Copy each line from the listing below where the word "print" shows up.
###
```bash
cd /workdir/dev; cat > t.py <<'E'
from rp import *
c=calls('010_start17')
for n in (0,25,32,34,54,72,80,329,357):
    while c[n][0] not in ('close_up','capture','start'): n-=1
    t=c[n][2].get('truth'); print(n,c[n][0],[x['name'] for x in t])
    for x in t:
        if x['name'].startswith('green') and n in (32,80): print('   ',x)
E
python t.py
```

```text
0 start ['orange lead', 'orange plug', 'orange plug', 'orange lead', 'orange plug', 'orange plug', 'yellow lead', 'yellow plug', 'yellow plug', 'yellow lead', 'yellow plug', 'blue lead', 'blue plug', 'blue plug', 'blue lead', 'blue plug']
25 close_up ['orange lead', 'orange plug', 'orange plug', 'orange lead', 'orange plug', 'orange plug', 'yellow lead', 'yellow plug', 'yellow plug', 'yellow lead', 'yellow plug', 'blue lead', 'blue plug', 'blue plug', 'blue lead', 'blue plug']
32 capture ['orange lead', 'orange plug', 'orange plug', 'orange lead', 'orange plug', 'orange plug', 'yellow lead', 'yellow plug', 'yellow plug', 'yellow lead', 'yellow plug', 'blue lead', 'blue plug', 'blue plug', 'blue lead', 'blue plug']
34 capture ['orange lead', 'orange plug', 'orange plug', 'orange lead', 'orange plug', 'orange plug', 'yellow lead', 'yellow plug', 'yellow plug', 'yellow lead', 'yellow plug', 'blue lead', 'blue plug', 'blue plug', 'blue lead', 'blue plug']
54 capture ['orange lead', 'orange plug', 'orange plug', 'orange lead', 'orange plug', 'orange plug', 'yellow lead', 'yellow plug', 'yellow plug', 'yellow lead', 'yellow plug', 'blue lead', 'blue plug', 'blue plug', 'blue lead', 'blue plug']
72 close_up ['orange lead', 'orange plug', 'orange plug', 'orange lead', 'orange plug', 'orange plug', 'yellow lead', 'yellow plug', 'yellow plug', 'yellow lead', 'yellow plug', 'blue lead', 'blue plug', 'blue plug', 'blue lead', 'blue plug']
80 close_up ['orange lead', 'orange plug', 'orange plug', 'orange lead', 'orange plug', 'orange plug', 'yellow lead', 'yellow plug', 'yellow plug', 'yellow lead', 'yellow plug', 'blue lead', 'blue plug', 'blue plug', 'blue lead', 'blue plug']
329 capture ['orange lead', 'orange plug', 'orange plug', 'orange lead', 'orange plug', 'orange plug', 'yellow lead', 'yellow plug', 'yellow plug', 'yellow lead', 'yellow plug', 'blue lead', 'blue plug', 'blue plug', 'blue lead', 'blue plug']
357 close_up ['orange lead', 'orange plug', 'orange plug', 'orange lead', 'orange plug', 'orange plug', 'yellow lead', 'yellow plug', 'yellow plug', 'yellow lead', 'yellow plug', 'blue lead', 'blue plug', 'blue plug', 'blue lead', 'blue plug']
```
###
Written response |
    t=c[n][2].get('truth'); print(n,c[n][0],[x['name'] for x in t])
        if x['name'].startswith('green') and n in (32,80): print('   ',x)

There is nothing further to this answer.